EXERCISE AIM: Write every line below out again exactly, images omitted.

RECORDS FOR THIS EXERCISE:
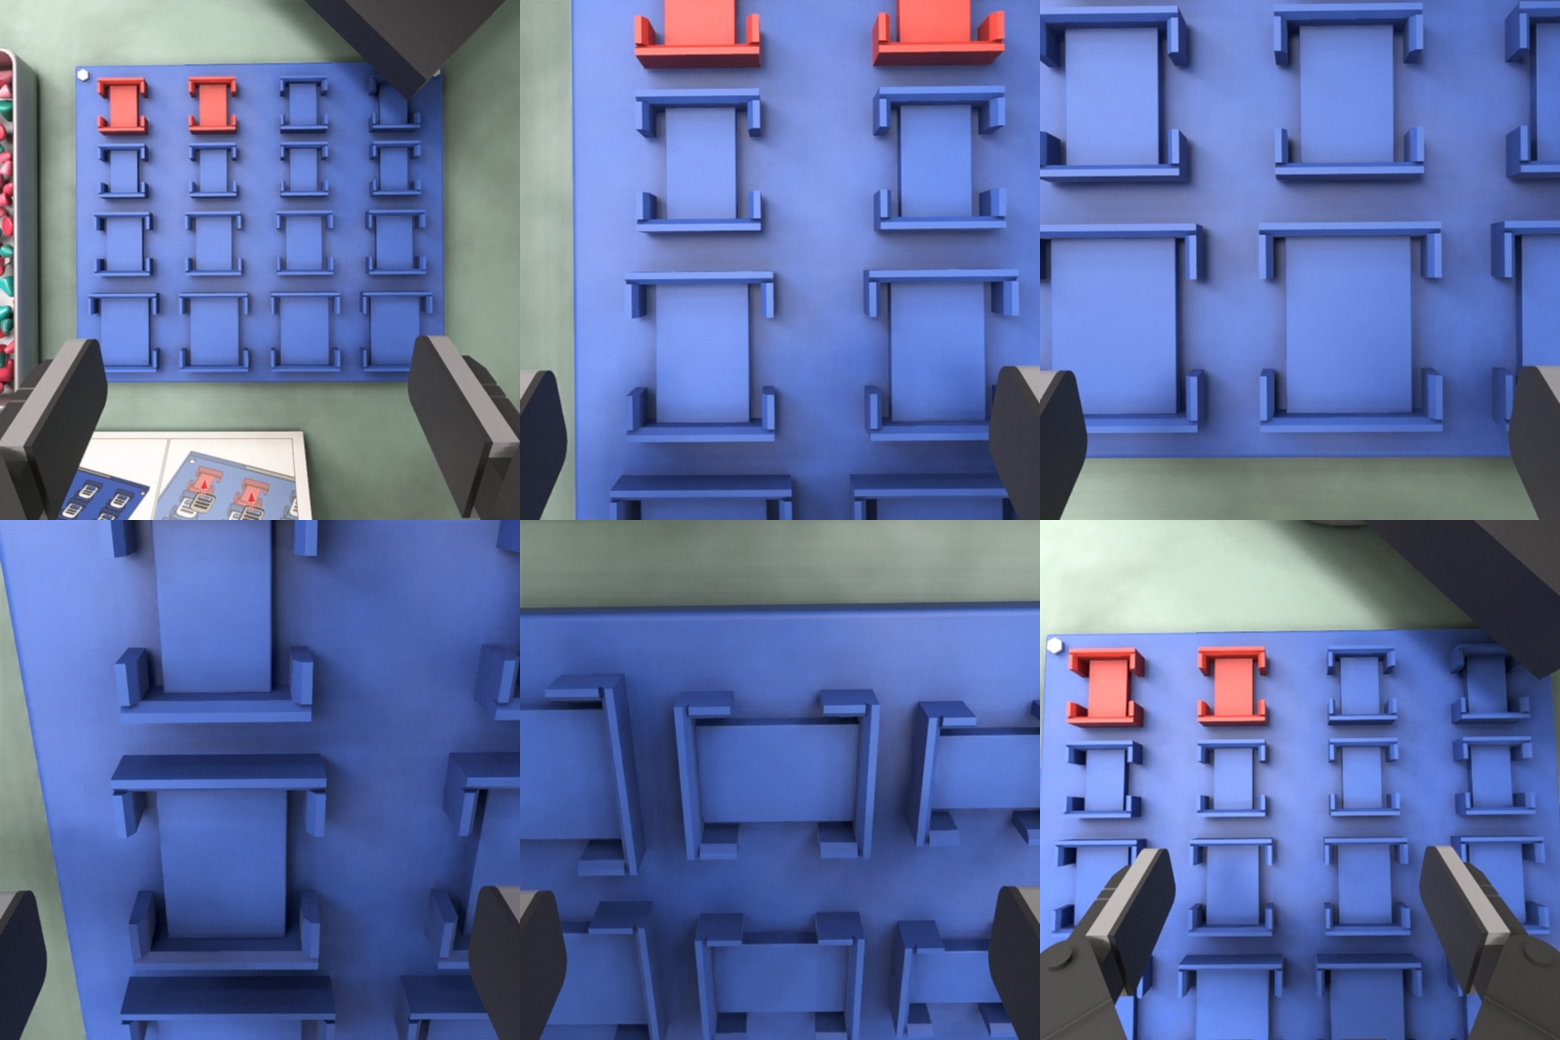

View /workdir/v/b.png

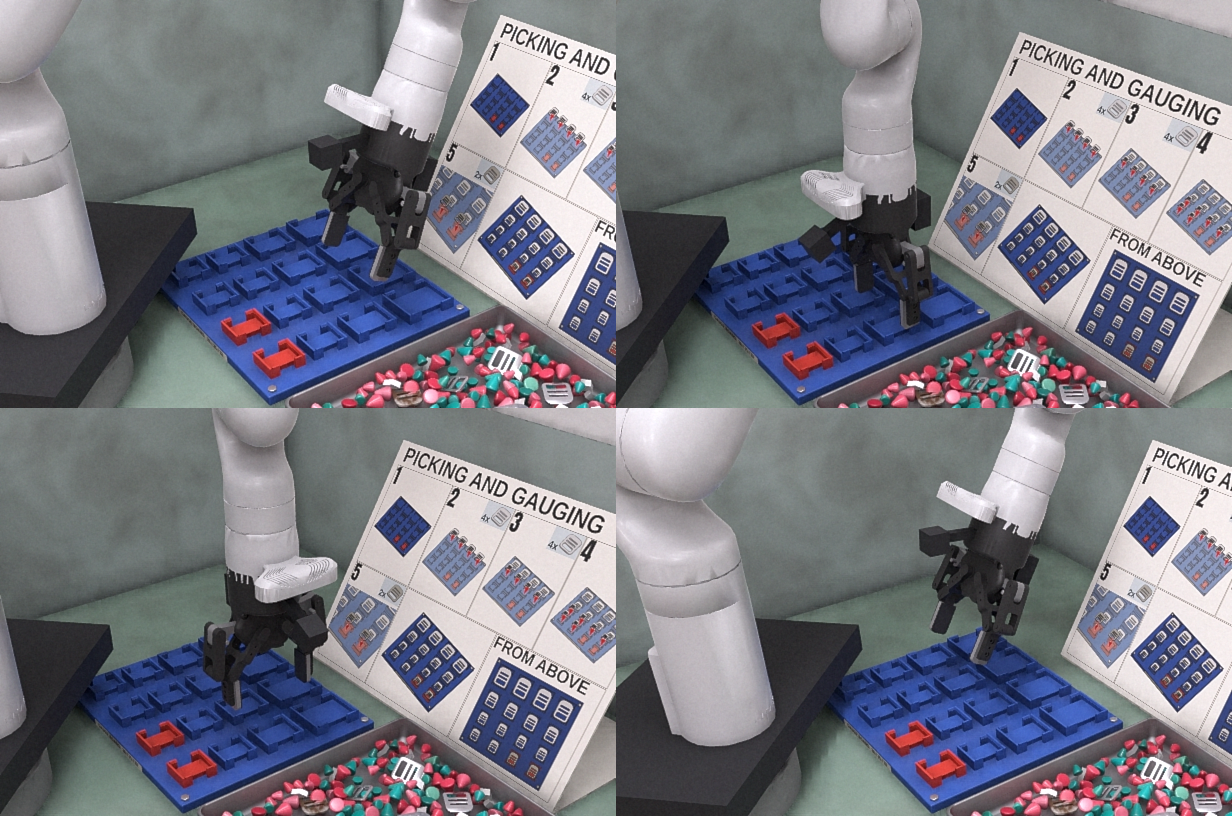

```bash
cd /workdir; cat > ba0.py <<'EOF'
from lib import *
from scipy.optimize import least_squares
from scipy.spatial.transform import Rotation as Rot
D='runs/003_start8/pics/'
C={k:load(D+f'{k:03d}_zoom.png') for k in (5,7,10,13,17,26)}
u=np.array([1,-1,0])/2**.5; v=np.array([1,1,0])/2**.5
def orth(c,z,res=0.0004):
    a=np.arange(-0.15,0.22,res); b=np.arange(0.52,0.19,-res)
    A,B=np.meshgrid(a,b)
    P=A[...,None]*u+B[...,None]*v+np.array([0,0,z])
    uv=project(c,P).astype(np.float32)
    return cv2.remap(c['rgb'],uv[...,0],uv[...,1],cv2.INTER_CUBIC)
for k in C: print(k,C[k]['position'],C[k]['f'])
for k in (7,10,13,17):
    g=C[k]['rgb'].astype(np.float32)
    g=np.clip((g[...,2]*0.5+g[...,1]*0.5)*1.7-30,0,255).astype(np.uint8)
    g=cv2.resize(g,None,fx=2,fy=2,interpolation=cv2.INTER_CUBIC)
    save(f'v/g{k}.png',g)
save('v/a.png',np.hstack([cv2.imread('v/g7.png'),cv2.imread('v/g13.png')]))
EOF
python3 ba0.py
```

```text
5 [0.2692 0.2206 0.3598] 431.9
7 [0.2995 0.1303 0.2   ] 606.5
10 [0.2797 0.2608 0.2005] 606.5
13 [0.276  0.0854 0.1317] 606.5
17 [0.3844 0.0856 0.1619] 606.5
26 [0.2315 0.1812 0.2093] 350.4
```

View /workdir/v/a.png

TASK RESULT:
View /workdir/v/b.png


```bash
cd /workdir; cat > ba0.py <<'EOF'
from lib import *
from scipy.optimize import least_squares
from scipy.spatial.transform import Rotation as Rot
D='runs/003_start8/pics/'
C={k:load(D+f'{k:03d}_zoom.png') for k in (5,7,10,13,17,26)}
u=np.array([1,-1,0])/2**.5; v=np.array([1,1,0])/2**.5
def orth(c,z,res=0.0004):
    a=np.arange(-0.15,0.22,res); b=np.arange(0.52,0.19,-res)
    A,B=np.meshgrid(a,b)
    P=A[...,None]*u+B[...,None]*v+np.array([0,0,z])
    uv=project(c,P).astype(np.float32)
    return cv2.remap(c['rgb'],uv[...,0],uv[...,1],cv2.INTER_CUBIC)
for k in C: print(k,C[k]['position'],C[k]['f'])
for k in (7,10,13,17):
    g=C[k]['rgb'].astype(np.float32)
    g=np.clip((g[...,2]*0.5+g[...,1]*0.5)*1.7-30,0,255).astype(np.uint8)
    g=cv2.resize(g,None,fx=2,fy=2,interpolation=cv2.INTER_CUBIC)
    save(f'v/g{k}.png',g)
save('v/a.png',np.hstack([cv2.imread('v/g7.png'),cv2.imread('v/g13.png')]))
EOF
python3 ba0.py
```

```text
5 [0.2692 0.2206 0.3598] 431.9
7 [0.2995 0.1303 0.2   ] 606.5
10 [0.2797 0.2608 0.2005] 606.5
13 [0.276  0.0854 0.1317] 606.5
17 [0.3844 0.0856 0.1619] 606.5
26 [0.2315 0.1812 0.2093] 350.4
```

View /workdir/v/a.png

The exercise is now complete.